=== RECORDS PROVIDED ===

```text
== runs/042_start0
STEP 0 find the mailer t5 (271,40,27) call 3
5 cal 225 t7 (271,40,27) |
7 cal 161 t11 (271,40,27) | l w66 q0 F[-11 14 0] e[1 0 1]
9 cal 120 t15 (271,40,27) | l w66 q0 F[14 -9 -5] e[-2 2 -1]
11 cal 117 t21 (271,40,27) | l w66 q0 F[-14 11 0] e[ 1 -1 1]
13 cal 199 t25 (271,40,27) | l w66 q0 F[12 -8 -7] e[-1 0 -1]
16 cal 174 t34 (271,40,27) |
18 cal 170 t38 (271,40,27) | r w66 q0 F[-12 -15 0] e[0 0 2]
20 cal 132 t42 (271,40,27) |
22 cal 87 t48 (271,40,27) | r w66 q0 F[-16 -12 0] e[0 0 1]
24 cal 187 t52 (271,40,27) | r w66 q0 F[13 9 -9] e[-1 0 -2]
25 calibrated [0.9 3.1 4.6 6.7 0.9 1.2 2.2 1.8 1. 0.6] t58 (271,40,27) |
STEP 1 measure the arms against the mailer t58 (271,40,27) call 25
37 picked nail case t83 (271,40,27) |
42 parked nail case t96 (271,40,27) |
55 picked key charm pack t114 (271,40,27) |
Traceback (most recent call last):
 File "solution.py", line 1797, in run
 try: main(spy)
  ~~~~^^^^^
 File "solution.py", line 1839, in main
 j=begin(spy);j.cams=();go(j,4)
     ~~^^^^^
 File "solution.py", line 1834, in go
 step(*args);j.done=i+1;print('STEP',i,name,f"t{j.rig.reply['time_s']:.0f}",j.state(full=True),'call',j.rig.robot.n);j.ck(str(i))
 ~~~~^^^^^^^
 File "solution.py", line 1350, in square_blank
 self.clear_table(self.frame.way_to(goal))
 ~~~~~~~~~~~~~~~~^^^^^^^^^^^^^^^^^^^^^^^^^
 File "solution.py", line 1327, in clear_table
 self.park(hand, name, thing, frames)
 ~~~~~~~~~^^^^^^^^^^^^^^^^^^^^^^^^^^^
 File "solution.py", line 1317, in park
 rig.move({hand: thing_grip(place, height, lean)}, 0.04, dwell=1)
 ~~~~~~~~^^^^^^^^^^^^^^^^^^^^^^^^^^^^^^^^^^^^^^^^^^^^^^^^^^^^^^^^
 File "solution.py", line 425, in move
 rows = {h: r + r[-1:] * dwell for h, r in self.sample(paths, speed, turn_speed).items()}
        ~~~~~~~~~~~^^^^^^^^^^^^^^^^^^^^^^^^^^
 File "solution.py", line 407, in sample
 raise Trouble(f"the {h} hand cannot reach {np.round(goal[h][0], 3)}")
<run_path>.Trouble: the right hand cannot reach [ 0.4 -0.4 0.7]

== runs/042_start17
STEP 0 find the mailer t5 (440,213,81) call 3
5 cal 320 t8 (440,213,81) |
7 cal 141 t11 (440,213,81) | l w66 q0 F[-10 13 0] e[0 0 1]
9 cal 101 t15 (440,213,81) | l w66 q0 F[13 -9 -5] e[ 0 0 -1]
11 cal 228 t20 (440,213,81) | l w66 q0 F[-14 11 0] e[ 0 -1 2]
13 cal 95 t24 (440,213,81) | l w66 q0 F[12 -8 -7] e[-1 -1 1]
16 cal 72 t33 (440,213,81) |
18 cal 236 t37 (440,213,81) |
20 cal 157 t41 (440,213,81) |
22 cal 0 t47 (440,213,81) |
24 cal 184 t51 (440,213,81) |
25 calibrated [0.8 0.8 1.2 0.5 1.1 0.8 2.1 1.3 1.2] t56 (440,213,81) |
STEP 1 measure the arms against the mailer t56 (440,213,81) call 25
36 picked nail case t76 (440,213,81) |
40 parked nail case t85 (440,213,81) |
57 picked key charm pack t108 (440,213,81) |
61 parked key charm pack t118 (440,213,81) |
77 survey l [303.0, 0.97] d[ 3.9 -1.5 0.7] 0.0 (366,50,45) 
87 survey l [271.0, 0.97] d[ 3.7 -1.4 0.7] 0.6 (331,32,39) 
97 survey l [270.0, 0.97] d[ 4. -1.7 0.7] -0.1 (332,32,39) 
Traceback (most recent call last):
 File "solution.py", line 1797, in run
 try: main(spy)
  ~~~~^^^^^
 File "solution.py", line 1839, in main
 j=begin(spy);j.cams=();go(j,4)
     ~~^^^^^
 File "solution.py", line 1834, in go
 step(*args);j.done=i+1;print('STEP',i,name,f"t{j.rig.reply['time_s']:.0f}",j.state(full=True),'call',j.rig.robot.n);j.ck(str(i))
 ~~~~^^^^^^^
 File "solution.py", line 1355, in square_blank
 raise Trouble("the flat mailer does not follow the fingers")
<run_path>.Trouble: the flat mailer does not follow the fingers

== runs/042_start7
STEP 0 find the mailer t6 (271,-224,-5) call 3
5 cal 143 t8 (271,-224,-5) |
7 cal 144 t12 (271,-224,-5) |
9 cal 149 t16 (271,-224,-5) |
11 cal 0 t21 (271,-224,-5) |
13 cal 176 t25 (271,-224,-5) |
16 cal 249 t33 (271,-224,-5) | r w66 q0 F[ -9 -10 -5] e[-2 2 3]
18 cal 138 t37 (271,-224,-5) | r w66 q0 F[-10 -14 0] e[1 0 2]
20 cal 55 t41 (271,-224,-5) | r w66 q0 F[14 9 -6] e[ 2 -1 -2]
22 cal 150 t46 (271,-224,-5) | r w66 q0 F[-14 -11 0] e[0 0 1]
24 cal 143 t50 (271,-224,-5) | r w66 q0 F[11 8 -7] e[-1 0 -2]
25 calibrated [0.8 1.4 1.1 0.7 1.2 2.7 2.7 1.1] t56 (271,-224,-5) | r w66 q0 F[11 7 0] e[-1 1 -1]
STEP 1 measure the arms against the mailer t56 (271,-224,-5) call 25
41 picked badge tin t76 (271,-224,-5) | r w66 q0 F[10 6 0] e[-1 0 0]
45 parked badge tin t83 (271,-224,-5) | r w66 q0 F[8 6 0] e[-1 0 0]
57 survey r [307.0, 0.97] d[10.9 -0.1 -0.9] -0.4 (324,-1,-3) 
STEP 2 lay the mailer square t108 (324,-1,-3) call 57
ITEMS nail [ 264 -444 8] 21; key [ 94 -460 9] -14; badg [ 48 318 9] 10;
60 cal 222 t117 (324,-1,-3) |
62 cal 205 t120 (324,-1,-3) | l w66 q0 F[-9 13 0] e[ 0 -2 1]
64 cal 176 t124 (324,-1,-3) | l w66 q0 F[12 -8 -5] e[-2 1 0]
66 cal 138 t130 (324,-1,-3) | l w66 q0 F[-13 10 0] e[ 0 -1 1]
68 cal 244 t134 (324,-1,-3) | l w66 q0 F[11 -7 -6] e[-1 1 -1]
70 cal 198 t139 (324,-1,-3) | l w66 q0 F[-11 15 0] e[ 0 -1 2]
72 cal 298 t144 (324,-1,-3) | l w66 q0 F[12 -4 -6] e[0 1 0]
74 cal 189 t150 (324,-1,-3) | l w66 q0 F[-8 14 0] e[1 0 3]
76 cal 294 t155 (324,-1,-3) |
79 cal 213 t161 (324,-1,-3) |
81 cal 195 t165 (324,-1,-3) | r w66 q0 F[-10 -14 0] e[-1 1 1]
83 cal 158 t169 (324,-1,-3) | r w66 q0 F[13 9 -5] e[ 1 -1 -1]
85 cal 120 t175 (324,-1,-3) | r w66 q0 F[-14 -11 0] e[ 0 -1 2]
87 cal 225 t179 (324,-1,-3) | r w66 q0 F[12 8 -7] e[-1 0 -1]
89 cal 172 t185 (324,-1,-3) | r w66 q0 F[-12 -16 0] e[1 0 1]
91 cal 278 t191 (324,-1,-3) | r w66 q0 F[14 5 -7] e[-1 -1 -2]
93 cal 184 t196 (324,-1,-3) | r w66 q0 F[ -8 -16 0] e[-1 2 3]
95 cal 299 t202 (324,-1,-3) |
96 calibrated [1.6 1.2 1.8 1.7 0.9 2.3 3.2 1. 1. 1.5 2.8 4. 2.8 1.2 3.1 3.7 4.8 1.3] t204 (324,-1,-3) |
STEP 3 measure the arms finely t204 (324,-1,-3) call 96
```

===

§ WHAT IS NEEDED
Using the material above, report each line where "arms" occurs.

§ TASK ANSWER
STEP 1 measure the arms against the mailer t58 (271,40,27) call 25
STEP 1 measure the arms against the mailer t56 (440,213,81) call 25
STEP 1 measure the arms against the mailer t56 (271,-224,-5) call 25
STEP 3 measure the arms finely t204 (324,-1,-3) call 96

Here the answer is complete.